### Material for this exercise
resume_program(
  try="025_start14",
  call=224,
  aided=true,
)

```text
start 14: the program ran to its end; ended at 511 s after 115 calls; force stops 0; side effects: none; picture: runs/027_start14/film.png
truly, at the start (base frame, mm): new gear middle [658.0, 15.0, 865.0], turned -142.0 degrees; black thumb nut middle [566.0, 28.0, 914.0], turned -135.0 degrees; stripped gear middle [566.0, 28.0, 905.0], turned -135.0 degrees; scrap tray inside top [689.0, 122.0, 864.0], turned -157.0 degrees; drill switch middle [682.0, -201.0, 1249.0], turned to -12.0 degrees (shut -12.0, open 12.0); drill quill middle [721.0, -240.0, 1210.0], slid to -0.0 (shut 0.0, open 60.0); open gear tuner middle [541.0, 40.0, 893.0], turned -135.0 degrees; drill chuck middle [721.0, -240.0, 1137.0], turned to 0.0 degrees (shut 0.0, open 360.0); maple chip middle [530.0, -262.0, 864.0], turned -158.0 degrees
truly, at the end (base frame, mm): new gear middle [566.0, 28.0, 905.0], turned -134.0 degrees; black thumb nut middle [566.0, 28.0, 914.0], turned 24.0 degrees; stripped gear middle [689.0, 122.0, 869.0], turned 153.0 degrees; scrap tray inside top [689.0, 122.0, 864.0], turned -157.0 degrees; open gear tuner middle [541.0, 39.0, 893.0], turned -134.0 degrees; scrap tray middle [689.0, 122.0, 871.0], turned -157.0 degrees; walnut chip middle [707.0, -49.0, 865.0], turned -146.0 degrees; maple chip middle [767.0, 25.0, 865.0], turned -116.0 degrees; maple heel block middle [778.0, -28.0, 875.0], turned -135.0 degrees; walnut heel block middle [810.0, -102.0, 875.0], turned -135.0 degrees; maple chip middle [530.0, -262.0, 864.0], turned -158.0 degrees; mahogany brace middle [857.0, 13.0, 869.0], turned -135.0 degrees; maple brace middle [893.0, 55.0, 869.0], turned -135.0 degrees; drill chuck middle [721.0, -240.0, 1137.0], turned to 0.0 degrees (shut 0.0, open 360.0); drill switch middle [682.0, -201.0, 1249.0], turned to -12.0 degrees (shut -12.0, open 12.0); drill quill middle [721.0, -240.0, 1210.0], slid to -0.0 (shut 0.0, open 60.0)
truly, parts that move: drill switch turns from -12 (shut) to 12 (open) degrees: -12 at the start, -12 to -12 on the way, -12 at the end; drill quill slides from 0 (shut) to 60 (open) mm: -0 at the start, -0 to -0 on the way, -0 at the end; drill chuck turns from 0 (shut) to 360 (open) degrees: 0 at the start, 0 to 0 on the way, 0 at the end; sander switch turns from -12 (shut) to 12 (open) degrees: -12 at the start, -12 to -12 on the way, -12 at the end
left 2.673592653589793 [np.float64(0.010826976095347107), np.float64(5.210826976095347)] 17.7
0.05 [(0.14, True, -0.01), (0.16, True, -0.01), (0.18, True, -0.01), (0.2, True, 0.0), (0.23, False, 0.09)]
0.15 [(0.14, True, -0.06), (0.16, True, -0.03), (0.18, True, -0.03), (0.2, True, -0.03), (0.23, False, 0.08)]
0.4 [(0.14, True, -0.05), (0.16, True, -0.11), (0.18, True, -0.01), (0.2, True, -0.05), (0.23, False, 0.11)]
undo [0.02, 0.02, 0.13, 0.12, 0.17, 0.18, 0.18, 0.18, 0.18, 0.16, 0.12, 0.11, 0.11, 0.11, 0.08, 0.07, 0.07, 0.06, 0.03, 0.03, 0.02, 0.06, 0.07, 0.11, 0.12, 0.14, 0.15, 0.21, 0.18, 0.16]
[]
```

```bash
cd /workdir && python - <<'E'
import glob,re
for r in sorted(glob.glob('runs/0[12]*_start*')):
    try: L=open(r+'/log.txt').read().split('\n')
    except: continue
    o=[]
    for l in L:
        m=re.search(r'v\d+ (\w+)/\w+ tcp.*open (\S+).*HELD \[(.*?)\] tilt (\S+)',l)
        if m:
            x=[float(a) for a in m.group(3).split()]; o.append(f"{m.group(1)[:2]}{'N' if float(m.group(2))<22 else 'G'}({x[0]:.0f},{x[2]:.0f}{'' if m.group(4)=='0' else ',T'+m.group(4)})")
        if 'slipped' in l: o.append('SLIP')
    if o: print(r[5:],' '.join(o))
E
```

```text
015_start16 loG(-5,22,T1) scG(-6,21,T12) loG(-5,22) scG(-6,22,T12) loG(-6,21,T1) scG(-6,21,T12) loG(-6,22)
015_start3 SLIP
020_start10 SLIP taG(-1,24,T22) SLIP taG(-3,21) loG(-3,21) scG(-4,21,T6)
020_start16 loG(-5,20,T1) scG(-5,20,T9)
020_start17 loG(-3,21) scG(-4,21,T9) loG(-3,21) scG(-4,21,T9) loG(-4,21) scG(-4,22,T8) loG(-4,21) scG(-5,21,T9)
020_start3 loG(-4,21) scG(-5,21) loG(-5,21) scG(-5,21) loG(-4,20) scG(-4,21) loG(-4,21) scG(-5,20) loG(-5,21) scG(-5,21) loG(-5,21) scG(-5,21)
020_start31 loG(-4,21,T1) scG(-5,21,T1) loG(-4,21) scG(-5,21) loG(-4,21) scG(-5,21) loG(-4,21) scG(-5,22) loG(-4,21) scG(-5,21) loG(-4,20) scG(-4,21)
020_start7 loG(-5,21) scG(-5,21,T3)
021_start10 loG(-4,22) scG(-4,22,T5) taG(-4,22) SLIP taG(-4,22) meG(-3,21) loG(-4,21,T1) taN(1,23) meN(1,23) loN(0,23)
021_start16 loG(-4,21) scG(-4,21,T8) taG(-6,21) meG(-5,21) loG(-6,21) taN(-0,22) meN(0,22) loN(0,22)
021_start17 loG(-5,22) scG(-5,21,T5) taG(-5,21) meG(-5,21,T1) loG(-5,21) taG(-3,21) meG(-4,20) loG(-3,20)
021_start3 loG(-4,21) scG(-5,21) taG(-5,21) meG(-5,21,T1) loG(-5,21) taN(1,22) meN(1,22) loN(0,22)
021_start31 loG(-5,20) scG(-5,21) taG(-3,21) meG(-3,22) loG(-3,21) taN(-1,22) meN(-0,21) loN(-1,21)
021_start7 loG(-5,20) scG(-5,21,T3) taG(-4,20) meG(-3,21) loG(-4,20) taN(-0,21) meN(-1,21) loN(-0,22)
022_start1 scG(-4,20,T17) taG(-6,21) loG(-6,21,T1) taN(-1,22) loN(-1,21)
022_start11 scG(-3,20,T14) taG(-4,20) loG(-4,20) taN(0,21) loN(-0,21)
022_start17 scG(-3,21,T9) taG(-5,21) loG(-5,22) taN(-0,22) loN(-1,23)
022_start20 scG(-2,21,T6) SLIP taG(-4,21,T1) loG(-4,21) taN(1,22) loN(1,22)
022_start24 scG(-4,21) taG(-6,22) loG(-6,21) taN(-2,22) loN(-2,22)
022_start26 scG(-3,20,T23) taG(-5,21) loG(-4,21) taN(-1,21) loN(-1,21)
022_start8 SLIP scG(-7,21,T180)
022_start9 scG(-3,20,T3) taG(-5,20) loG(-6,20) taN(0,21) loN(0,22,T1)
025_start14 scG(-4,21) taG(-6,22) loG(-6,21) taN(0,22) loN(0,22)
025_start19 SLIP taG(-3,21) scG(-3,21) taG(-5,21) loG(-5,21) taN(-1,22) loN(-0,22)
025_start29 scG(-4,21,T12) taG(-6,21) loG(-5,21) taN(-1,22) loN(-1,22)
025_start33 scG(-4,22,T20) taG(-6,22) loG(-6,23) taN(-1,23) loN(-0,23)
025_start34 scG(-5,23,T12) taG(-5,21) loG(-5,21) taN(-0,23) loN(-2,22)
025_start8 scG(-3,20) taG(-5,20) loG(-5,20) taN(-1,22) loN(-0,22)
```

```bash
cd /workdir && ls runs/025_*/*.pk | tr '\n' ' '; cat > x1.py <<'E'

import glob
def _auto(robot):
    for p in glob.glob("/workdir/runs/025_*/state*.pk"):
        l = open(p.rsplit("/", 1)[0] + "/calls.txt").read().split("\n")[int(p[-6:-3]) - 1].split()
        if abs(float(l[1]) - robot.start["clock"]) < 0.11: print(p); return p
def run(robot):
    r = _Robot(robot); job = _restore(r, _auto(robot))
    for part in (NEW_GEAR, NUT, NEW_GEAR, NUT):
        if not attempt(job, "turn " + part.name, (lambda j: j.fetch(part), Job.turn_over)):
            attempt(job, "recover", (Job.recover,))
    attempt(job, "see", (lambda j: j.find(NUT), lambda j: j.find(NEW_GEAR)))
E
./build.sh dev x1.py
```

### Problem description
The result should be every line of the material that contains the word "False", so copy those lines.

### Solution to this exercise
0.05 [(0.14, True, -0.01), (0.16, True, -0.01), (0.18, True, -0.01), (0.2, True, 0.0), (0.23, False, 0.09)]
0.15 [(0.14, True, -0.06), (0.16, True, -0.03), (0.18, True, -0.03), (0.2, True, -0.03), (0.23, False, 0.08)]
0.4 [(0.14, True, -0.05), (0.16, True, -0.11), (0.18, True, -0.01), (0.2, True, -0.05), (0.23, False, 0.11)]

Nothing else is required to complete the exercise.